Ее взгляд вновь скользнул в сторону кровати, на которой спала девочка.
Не трудно было понять значение этого взгляда. Стороннему наблюдателю было ясно: под тем или иным предлогом она хочет удалить Поля Лабра. И желание это росло с каждой минутой.
Поль заколебался:
– Не то, чтобы я боялся оставить ее одну с вами, матушка… – начал он.
– Только этого не хватало! – воскликнула она и весело добавила: – Эй! Месье Поль, вы больше ребенок, право! Все, что я вам только что говорила, касается ее в первую очередь. Теперь, когда у вас бремя ответственности, вам нужны средства! Когда мы выходим ее, ей нельзя будет питаться воздухом.
Поль быстро схватил шляпу.
– Это верно, точно, ну, конечно же, вы правы, мадам Сула! – разволновался он. – Я не понимаю простейших вещей! Когда же я научусь жить, как все люди!
И он выбежал из комнаты.
Мадам Сула оставалась какое-то время неподвижной, прислушиваясь, как Поль бегом спускается по винтовой лестнице.
Когда его шаги затихли вдали, она встала и подошла к кровати, где спал ребенок. Брови ее нахмурились, на щеках проступила матовая бледность.

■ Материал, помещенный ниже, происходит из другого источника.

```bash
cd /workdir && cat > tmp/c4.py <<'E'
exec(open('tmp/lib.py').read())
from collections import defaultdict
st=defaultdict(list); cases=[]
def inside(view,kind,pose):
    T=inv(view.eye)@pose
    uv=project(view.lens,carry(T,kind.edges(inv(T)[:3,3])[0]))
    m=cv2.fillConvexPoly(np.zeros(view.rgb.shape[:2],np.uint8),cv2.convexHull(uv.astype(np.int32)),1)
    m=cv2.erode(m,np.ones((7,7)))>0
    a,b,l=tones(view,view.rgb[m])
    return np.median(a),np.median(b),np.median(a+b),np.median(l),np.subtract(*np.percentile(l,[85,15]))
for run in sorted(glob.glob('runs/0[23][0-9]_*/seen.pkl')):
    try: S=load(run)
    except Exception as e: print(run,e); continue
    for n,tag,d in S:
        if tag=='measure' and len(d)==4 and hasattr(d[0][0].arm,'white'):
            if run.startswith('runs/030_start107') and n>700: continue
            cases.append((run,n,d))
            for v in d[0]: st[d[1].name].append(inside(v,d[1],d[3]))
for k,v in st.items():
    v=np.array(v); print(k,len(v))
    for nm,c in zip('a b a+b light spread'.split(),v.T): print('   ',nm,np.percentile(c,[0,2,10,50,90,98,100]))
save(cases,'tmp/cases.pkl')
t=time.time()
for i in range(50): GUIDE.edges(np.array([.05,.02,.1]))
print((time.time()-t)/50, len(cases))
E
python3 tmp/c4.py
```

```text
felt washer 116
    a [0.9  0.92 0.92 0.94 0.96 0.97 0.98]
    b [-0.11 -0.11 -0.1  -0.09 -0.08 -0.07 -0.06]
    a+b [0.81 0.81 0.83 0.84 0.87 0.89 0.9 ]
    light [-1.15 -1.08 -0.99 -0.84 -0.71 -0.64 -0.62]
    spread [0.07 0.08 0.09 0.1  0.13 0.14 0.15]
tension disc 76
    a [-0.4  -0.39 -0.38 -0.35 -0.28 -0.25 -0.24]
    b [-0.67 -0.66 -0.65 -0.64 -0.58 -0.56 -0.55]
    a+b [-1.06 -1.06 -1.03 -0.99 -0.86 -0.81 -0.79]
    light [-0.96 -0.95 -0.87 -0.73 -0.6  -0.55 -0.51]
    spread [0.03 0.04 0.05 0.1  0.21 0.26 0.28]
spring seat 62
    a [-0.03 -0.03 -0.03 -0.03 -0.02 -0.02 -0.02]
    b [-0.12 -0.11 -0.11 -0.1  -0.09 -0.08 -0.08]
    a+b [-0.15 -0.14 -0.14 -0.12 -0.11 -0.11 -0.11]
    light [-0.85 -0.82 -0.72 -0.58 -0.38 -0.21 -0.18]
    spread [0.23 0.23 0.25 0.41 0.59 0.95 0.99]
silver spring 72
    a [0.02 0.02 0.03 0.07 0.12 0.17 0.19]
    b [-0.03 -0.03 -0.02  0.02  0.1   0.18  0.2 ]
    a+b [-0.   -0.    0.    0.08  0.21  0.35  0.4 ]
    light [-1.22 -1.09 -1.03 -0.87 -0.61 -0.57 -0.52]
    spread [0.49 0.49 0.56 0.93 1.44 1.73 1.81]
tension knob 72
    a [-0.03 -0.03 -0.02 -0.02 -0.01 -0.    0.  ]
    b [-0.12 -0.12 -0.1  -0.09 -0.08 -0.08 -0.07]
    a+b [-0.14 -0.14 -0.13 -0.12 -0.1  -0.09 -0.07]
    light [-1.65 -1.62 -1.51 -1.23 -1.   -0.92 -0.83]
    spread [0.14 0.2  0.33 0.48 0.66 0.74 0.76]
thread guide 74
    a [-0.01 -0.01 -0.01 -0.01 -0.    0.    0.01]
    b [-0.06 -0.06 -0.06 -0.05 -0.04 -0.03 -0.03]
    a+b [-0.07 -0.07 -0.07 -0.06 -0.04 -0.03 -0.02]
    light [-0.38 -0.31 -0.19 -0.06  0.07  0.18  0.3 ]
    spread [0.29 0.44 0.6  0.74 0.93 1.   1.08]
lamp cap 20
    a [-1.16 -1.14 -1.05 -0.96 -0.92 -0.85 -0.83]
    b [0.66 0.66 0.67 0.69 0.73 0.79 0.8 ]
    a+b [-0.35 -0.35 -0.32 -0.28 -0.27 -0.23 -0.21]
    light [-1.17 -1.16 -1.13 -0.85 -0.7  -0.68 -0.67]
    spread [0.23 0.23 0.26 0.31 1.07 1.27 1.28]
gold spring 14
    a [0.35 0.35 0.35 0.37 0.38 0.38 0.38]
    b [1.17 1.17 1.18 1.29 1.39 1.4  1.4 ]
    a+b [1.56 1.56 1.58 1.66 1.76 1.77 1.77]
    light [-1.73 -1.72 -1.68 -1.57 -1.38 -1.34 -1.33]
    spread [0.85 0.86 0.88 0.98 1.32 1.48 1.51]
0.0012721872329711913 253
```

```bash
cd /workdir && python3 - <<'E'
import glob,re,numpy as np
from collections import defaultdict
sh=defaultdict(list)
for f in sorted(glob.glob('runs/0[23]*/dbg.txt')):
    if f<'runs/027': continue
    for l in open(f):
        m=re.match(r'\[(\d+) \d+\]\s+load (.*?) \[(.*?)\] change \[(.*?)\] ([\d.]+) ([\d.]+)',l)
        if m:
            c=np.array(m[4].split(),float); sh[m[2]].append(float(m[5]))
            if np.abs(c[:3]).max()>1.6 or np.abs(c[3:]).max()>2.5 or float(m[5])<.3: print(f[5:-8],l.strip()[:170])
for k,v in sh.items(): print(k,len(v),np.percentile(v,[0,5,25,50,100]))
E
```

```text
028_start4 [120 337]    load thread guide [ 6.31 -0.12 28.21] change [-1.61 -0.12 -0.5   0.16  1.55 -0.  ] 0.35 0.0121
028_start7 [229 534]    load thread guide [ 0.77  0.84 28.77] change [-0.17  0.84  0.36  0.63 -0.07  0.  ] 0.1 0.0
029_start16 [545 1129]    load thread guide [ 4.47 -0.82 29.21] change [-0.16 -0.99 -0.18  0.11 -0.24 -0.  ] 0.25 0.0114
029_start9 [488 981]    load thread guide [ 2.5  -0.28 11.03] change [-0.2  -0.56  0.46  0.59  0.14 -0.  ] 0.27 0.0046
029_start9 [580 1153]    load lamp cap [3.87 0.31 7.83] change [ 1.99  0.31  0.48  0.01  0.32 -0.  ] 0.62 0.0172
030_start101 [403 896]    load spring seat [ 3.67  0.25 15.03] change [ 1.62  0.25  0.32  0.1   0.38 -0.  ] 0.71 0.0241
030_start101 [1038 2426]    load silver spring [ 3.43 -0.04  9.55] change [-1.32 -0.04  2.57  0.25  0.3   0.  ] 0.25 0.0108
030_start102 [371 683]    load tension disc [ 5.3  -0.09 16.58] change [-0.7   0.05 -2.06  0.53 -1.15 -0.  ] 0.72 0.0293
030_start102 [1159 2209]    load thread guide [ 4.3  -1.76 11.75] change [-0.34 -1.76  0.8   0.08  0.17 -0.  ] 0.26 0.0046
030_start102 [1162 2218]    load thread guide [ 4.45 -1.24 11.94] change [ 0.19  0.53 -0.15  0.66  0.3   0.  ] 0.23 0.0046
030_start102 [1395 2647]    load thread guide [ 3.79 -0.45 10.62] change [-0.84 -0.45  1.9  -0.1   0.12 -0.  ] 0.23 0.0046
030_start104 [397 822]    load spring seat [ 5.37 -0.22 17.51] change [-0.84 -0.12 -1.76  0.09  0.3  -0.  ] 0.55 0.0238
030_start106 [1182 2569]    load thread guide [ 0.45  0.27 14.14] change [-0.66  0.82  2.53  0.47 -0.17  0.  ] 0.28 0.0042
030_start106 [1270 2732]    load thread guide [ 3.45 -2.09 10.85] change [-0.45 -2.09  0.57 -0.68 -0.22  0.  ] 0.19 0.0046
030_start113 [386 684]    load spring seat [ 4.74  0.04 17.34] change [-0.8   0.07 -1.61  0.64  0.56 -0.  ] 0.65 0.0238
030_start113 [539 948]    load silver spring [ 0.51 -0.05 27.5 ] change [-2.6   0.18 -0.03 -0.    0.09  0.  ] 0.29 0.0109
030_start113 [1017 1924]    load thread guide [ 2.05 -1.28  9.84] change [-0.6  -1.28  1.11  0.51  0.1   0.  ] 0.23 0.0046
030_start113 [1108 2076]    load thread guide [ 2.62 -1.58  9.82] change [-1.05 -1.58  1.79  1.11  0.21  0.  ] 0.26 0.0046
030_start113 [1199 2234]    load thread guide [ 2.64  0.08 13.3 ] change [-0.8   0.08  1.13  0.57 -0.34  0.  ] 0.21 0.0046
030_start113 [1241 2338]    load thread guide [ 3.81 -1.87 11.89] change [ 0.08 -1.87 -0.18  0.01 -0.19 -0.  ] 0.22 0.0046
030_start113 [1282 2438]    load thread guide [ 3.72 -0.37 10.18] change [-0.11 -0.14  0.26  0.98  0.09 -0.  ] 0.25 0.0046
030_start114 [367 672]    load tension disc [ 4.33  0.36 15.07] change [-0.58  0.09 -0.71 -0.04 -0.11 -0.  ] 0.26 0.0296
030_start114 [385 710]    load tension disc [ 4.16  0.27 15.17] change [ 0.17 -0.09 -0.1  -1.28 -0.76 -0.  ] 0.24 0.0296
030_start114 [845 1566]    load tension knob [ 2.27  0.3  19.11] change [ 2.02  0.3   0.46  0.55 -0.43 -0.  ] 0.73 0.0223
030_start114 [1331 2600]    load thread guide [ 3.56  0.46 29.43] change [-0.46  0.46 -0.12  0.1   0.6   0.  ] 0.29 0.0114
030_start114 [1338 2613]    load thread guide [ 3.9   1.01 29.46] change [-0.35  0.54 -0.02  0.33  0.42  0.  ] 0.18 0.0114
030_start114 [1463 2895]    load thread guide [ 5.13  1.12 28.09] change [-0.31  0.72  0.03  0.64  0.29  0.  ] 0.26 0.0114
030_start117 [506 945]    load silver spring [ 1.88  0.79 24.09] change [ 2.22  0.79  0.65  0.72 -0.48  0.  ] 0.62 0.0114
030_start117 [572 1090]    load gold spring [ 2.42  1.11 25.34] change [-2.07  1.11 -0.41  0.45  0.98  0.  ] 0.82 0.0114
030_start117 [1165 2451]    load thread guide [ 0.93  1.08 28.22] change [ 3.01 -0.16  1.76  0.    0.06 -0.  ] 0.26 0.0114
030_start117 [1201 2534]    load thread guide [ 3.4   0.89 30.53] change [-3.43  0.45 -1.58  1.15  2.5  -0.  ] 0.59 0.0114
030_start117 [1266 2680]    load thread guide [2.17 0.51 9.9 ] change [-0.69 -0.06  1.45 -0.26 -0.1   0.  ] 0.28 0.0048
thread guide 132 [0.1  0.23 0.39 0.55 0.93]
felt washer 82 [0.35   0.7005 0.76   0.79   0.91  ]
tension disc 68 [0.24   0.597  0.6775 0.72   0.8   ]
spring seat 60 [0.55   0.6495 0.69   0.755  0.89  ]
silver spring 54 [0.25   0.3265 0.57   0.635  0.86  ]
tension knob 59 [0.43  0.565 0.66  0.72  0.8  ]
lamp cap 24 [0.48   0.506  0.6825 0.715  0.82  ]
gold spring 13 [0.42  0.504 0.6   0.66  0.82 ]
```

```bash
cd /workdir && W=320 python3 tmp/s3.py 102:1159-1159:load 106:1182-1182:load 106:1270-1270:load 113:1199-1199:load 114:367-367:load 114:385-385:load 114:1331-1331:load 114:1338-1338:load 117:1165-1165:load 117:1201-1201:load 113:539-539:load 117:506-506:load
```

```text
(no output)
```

– Изоль! – прошептала она. – Изоль не могла сделать ничего плохого.
Она склонилась над кроватью и внимательно посмотрела на лицо девочки.
– Я могу долго так смотреть! Я не знаю! – сказала она громко. – Когда сердце растревожено, как у меня, везде видишь сходство! Нет, это точно: она не похожа ни на генерала, ни на графиню! Это точно, точно! Я не могу ошибаться!
Она протянула руку к ручке девочки; ее рука сильно дрожала.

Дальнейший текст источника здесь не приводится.